Malgré tout, entre un budget austéritaire et une censure du budget qui fragilisera notre économie, il faut choisir entre le moins pire des deux scénarios. L’absence prolongée de budget est un risque pour notre économie que paieraient d’abord les plus vulnérables. Aussi, parce qu’il est temps de donner un budget à la France, mes collègues socialistes et moi-même ne censurerons pas le gouvernement sur ce texte. En revanche, après son adoption, nous déposerons une motion de censure sur les valeurs de la République et de la démocratie. Concéder un budget à la France est une chose, laisser faire les appels du pied de M. Bayrou à l’extrême droite quand il parle de « sentiment de submersion migratoire » en est une autre.

Le texte de la CMP reprend l’esprit du budget initial proposé par le gouvernement Barnier. Nous n’avons pas d’autre choix que de le censurer

Danielle Simonnet

Députée l’Après de Paris, membre du groupe Écologiste et social

Le débat budgétaire, commencé en octobre dernier, n’en finit pas. Pourquoi ? Est-ce, comme veulent le faire croire le gouvernement et une partie des médias, parce que des parlementaires de gauche bornés et irresponsables ont décidé de « prendre en otage » le pays en l’empêchant d’avoir un budget pour 2025 ? Évidemment non.

Les parlementaires du NFP souhaitent bien sûr qu’un budget soit adopté. Ils et elles ont voté en novembre dernier pour la partie recettes du budget à l’Assemblée nationale, rejetée par l’alliance des macronistes, de LR et du RN. Grâce à la bataille d’amendements, elle offrait au pays 60 milliards de recettes supplémentaires, prises sur les plus riches et les grandes entreprises. La dette est due à un manque de recettes et non à trop de dépenses !

Le texte issu de la commission mixte paritaire reprend l’esprit du texte initial du gouvernement. C’est un budget qui préserve les cadeaux aux plus riches, sabre dans la dépense publique, pénalisant toutes et tous, et attaque durement les plus démuni·es en coupant le budget de l’AME (aide médicale d’État).

Nous ne pouvons accepter un budget qui piétine le vote des électrices et électeurs qui ont dit leur refus de la poursuite de la politique austéritaire de Macron et ont élu une Assemblée très majoritairement favorable à l’abrogation de la réforme des retraites. Le point de blocage tient dans le refus des macronistes d’accepter leur défaite et de changer de politique.

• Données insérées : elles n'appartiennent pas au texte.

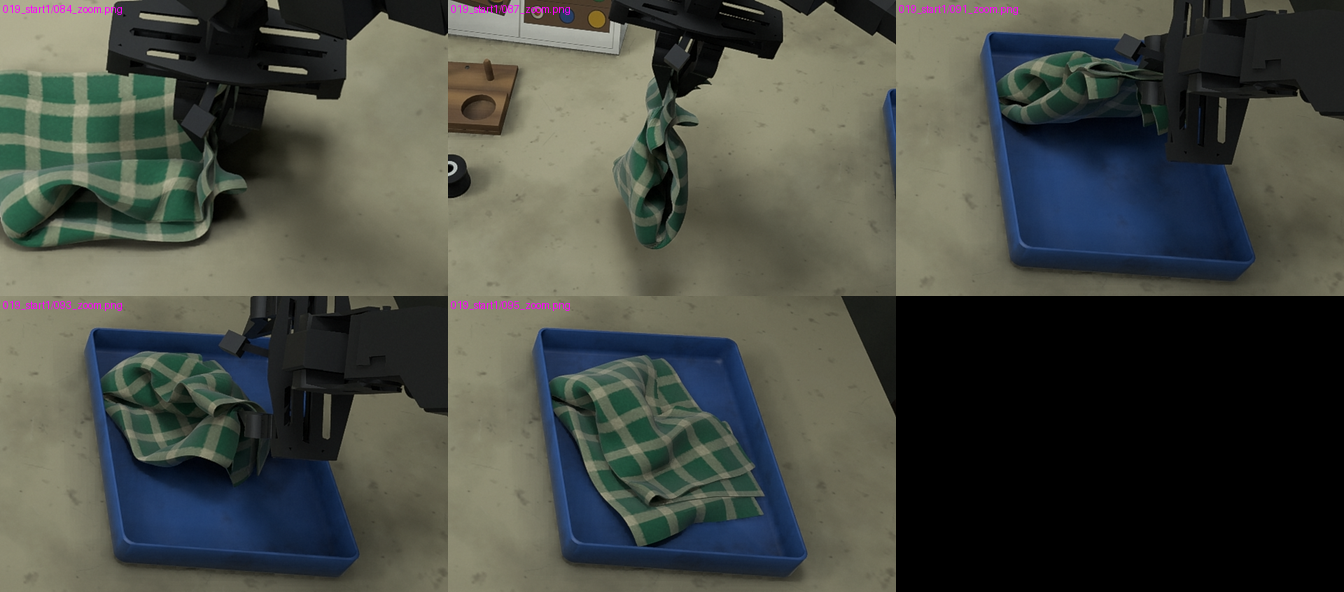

Il tient dans leur choix de tout faire, jusqu’à remettre leur destin entre les mains de l’extrême droite, jusqu’à user de tous les rouages antidémocratiques de la Ve République, pour ne pas appliquer les mesures de gauche portées par le programme du NFP. Ce que nous portons est pourtant élémentaire : un budget doit avant tout répondre aux besoins sociaux et à l’urgence écologique.

Ces besoins sont simples : pouvoir vivre en bonne santé sans se tuer au travail, et donc pouvoir profiter de sa retraite, ce qui suppose d’abroger la réforme inique imposée par Mme Borne par 49.3. Avoir accès à des soins de bonne qualité avec des soignants en effectif suffisant, à une éducation gratuite et de qualité pour nos enfants, à des services publics sur tous les territoires. Pouvoir se loger toutes et tous, dignement, sans y laisser plus d’un tiers de ses revenus. Prendre en compte l’urgence climatique et engager une bifurcation de notre mode de vie et de production pour préserver notre écosystème. Soutenir une trajectoire vers 100 % énergies renouvelables, soutenir le fret ferroviaire, l’agriculture paysanne et bio et donner les moyens à la rénovation énergétique du bâti.

Notre rôle en tant que parlementaires est de composer un budget qui réponde à ces besoins et urgences, et de trouver pour cela un financement juste, qui donc prenne bien plus aux plus riches, dont la fortune a doublé depuis 2017 et même quadruplé pour leur porte-parole Bernard Arnault. Entre défendre l’intérêt général ou celui de Bernard Arnault et ses amis, le gouvernement semble persister dans son choix. Nous n’aurons donc pas d’autre choix que de le censurer.